A modular door (10) formed from a plurality of inter-linked elements, comprising two end elements (12), at least one of which is provided wit integral hinge-attachment means (14), and two series of inter-linked panels (16), a first series forming the inner facing major surface of said door and a second series forming the outer facing major surface of said door (10), a first panel in each of said series being connected to said end element provided with integral hinge-attachment means, and a last panel in each of said series being connected to said other end element, to together form the major and said side surfaces of said modular door, characterized in that said panels are further provided with connector means (30) along at least one of the major surfaces thereof, the arrangement being such that each of said panels can be installed in its respective series with said connector means (30) facing outwards for the attachment of facing panels thereto, or can be installed in its respective series with said connector means (30) facing inwards for attachment to a reinforcing element inserted between said two series of inter-linked panels (16) and interconnecting the same via said connector means (30).
A modular door according to claim 1, wherein said inter-linked panels are connected by a dovetail form.
A modular door according to claims 1 or 2, wherein said inter-linked panels are provided in various widths.
A modular door according to any one of the preceding claims, wherein said two end elements are provided with integral hinge-attachment means and are identical.

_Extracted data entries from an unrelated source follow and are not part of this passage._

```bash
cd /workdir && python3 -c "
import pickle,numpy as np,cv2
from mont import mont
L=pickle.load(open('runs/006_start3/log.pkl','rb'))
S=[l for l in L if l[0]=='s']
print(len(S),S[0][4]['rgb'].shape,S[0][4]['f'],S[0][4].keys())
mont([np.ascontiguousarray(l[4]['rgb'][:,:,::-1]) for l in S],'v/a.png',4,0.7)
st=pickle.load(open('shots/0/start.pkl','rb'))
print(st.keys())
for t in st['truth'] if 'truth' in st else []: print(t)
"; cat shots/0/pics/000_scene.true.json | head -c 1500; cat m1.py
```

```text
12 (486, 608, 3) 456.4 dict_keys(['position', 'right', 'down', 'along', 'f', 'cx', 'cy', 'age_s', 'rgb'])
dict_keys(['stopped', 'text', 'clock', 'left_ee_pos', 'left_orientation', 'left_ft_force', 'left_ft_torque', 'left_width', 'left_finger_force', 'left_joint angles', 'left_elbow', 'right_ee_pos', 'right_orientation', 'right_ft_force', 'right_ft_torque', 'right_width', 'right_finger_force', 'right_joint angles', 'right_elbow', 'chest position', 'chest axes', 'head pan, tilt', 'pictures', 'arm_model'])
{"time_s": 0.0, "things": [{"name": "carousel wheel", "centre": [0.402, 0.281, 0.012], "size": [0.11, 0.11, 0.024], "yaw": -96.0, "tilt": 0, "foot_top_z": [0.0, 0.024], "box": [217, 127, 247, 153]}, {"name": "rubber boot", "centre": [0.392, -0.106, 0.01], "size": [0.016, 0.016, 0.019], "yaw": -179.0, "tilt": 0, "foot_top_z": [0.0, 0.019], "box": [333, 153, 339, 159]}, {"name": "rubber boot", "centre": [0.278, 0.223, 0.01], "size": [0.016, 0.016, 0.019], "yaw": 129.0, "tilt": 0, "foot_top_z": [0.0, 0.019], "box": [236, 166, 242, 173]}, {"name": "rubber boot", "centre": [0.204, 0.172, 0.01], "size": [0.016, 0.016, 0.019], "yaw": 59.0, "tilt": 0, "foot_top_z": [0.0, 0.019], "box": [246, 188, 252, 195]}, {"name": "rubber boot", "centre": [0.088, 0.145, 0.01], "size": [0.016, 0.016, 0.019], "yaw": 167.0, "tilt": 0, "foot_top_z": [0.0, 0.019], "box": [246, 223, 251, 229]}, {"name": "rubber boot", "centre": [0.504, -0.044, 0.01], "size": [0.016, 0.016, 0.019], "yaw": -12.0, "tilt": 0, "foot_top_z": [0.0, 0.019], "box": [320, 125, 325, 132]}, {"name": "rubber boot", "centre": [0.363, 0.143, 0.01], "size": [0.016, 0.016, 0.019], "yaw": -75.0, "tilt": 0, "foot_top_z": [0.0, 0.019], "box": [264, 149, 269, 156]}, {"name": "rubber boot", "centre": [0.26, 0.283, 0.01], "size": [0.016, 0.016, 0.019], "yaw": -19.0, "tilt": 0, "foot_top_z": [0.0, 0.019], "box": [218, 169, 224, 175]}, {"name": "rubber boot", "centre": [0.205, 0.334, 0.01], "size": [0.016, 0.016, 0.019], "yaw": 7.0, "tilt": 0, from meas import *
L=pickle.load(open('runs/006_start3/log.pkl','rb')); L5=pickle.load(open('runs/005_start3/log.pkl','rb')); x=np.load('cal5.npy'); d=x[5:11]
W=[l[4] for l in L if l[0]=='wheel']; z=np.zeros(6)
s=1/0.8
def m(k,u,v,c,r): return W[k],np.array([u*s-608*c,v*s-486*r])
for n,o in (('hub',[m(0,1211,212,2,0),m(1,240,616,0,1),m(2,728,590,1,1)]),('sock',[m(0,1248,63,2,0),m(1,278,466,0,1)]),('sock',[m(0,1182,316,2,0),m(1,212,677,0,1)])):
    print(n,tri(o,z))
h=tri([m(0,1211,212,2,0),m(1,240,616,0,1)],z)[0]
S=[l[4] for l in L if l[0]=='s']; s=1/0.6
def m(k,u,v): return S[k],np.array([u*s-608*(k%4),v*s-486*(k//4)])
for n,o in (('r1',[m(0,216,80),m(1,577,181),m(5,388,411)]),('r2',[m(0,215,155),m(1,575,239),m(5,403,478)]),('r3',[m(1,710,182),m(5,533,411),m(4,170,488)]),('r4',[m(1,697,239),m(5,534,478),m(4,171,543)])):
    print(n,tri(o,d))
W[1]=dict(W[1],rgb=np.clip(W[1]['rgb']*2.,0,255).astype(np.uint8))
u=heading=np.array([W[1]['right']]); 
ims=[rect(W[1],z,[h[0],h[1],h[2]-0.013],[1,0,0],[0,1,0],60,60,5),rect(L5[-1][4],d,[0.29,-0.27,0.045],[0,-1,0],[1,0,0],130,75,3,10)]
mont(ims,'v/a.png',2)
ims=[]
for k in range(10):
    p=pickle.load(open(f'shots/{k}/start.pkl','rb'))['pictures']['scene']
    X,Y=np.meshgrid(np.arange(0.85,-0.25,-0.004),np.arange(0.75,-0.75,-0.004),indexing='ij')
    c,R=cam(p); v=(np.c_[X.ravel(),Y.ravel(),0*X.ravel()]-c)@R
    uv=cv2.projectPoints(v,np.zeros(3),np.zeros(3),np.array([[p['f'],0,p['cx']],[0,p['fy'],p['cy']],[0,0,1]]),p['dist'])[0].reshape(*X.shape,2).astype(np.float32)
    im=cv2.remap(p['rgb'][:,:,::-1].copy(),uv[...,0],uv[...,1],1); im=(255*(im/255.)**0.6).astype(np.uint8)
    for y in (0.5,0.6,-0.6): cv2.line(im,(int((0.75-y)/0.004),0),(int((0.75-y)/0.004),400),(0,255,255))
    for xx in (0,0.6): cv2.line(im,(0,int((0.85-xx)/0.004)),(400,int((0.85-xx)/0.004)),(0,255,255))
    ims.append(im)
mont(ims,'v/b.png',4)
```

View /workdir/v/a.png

A modular door according to any one of the preceding claims, wherein said plurality of elements comprise metal extrusions inter-linked by means of dovetail joints without the use of fasteners.
A modular door according to claim 5, wherein said metal is selected from the group comprising magnesium, aluminium and steel.
A modular door according to any one of claims 1 to 4, wherein said plurality of inter-linked elements comprise plastic extrusions.
A modular door according to any one of the preceding claims, wherein one of said two end elements is provided with apertures suitable for the insertion therein of a lock and handle assembly.
A modular door according to any one of the preceding claims, further provided with ballistic protection material between said two series of inter-linked panels.
A modular door according to any one of the preceding claims, further provided with fire and sound insulation material between said two series of inter-linked panels.
A modular door according to any one of the preceding claims, wherein said two series of inter-linked panels are each composed of at least one long and one shorter panel assembled in abutting relationship to each other, whereby the height of said door can be varied.
A modular door according to any one of the preceding claims, further including an upper step profile, extending along the upper edge of said door, said upper step profile inter-linking with each of said plurality of inter-linked elements.
A modular door according to any one of the preceding claims, further including an lower step profile, extending along the lower edge of said door, and inter-linking with each of said plurality of inter-linked elements.
A modular door according to claim 13, wherein said lower profile may be height-adjusted to reduce the gap between the floor and said modular door.
A modular door according to any one of the preceding claims, wherein said two series of inter-linked panels are curved.